I am still in nurture mode with 2 teenagers
I am still in nurture mode with 2 teenagers

Doing what is best for my 2 very different children without the influence of alcohol is certainly much easier and more enjoyable!  However, some days it feels like I don’t have as much to give as I’d like.  My body, mind and soul feel tapped out because all I can do is just “be” and “love.”  Is this enough???  I see other parents (whose sobriety status I am not aware of) really “managing” their kids’ lives and this clearly is not what is happening under my roof.  And the gnawing question I have, now that I am sober is, “what’s the difference between the way I loved drunk and the way I am loving sober?”.  Or anything for that matter.  And I think the answer is caring and feeling versus numb and complacent.  I think my body hurts and my spirit feels tired because it hurts to feel and process one’s thoughts in healthy ways all day long, especially when you are responsible for young adults.

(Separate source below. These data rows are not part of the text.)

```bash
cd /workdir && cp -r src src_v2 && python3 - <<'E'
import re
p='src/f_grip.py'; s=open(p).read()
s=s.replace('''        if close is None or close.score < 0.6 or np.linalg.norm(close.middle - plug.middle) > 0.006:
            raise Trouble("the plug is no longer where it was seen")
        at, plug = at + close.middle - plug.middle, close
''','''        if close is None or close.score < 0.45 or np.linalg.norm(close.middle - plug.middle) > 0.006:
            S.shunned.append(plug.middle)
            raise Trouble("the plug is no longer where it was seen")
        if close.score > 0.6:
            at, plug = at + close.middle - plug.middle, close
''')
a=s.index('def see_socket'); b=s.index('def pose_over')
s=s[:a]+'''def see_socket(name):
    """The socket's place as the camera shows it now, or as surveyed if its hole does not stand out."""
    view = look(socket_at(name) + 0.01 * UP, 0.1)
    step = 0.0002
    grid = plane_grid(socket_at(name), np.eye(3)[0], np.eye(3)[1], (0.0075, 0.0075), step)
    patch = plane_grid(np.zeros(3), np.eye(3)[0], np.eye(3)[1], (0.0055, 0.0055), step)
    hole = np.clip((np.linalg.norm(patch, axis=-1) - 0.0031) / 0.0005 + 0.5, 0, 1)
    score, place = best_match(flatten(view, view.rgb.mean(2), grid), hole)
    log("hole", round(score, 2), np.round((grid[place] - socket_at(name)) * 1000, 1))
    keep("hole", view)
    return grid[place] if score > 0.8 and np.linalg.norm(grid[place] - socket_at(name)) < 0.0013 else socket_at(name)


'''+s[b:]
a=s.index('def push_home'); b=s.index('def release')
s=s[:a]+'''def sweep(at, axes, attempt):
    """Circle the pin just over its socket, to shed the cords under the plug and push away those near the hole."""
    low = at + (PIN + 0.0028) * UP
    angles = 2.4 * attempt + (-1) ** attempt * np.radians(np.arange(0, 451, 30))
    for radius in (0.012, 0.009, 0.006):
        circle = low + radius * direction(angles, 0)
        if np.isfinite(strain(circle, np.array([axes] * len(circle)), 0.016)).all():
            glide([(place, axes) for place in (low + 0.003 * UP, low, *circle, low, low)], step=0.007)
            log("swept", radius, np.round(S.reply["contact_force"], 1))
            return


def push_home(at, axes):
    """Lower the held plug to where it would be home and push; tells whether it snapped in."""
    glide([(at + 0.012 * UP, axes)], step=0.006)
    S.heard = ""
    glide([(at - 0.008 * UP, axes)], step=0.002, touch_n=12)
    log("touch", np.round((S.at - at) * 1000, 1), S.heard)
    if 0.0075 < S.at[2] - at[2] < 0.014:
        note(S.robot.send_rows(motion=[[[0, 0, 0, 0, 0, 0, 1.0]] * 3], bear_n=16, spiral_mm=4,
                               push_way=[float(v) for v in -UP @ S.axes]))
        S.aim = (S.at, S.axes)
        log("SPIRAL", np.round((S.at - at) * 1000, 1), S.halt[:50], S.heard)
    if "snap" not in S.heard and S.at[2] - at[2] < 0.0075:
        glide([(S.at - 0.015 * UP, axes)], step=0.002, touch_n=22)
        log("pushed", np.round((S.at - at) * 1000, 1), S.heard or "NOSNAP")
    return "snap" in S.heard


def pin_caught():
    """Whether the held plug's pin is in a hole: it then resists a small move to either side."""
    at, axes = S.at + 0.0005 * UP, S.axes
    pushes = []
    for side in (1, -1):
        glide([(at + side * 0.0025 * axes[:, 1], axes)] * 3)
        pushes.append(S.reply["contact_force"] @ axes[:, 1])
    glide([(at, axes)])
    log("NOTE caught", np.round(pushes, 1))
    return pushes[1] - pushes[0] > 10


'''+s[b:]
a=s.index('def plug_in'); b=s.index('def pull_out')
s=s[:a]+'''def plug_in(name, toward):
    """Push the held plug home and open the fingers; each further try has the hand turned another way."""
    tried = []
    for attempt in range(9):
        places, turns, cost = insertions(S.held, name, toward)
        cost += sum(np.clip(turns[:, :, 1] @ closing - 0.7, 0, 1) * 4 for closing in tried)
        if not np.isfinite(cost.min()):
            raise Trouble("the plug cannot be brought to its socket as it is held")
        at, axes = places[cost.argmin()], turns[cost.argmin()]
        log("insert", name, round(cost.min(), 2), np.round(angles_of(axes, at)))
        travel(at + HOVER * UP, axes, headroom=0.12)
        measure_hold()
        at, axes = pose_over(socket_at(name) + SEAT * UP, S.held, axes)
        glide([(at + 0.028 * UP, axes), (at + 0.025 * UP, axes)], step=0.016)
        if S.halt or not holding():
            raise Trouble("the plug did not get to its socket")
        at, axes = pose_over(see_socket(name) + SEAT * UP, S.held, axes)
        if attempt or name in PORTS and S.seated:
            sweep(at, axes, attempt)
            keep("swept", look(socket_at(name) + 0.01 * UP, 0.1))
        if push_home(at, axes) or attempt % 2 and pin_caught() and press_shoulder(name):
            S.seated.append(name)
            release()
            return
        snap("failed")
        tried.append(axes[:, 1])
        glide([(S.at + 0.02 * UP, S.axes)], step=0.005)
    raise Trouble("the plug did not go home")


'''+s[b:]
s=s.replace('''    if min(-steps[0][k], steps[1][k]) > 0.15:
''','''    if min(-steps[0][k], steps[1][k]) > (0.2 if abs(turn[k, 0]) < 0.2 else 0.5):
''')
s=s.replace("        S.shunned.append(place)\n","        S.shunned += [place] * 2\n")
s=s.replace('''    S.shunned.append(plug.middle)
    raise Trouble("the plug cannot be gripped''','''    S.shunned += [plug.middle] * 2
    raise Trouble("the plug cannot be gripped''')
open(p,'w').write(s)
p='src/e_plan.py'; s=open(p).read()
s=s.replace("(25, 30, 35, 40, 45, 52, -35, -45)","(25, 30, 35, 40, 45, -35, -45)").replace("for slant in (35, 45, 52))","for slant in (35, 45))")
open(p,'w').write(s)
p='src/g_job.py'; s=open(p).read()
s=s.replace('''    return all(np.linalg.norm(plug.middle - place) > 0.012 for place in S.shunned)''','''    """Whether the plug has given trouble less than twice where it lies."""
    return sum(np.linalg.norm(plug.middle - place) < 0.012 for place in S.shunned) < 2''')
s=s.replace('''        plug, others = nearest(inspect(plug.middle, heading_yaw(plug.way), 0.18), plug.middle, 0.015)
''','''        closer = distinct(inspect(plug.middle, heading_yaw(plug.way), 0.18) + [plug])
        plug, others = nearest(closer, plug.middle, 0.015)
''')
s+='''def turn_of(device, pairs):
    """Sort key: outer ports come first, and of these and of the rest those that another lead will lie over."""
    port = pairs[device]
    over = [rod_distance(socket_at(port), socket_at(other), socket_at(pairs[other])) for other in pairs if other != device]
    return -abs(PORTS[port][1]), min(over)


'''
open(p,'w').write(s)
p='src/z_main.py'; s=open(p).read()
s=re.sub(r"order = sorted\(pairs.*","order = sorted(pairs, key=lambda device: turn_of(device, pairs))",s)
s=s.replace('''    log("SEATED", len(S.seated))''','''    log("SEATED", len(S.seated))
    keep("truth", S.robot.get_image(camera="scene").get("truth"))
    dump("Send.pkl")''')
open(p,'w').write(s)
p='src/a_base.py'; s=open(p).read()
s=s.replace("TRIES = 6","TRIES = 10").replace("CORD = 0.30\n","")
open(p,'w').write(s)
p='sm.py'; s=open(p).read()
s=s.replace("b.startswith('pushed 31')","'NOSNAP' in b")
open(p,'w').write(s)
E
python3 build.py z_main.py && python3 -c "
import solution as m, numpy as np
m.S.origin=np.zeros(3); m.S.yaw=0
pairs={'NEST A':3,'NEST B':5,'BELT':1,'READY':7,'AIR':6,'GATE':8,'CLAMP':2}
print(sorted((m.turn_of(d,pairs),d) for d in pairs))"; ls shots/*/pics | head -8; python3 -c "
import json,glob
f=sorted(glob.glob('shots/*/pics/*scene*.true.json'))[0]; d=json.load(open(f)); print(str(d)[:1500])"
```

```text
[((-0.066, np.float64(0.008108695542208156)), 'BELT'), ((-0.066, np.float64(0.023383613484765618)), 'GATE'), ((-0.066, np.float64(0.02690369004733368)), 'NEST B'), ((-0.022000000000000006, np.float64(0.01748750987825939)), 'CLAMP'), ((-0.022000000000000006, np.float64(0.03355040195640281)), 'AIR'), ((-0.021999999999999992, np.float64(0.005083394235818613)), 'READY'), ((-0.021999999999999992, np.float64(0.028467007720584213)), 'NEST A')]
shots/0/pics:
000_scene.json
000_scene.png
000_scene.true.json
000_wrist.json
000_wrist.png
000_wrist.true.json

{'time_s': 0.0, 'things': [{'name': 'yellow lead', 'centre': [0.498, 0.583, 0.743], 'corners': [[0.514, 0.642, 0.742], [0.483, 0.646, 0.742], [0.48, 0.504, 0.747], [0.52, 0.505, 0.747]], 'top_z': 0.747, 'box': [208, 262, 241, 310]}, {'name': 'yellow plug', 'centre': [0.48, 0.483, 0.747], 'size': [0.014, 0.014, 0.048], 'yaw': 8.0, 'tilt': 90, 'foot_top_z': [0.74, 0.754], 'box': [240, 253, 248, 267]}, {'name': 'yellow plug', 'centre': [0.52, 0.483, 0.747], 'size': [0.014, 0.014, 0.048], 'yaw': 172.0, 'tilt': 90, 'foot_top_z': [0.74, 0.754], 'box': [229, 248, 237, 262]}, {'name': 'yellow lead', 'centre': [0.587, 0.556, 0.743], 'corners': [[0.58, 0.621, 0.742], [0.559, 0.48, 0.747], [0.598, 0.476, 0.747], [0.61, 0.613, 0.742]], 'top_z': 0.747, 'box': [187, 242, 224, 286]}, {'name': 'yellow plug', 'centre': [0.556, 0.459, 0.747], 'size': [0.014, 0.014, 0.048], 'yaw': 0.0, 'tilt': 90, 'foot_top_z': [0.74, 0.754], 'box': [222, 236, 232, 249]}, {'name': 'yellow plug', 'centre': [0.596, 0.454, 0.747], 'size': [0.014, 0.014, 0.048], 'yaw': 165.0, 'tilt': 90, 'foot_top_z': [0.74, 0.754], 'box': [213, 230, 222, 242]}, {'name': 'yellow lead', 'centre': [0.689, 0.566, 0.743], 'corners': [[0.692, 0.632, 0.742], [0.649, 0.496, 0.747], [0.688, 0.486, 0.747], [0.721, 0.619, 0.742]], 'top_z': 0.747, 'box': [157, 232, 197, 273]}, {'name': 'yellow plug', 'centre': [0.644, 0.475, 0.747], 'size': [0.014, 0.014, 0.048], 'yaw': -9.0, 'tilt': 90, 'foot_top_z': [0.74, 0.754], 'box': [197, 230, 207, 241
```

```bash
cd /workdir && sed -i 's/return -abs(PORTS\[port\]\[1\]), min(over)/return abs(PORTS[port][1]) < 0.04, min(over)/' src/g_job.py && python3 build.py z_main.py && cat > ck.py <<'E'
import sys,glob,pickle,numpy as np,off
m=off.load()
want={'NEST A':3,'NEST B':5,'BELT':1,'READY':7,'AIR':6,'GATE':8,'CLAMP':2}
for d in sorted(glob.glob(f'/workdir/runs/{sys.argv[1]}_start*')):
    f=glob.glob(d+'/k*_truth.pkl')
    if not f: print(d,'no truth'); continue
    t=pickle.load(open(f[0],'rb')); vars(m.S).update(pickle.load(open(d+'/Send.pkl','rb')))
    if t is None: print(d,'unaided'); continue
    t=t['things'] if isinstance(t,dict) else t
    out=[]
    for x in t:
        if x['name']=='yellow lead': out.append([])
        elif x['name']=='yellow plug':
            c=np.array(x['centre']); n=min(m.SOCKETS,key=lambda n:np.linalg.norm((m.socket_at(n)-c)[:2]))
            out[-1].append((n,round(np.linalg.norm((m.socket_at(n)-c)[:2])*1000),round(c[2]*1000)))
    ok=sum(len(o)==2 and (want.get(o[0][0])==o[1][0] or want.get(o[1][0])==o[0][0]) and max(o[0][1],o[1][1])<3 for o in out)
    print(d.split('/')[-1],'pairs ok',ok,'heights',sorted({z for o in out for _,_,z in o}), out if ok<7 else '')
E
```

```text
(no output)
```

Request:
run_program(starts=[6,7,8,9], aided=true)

Recovering in Community works best in the company of a safe friend
Recovering in Community works best in the company of a safe friend

When I talk about these fears and feelings to my non-sober friends, I kind of get blank stares.  Other addicts know exactly what I mean.  It’s what makes us all different and interesting, right?  So I continue to make room in my life for AA meetings, conversations with others who are focused on their recovery, and living a day to day life that is healthy, balanced and aimed at giving my family the right kind of love – without cheating myself.  That’s enough for one person to handle.  And that, my friends, is how I am attempting to “recover in community.”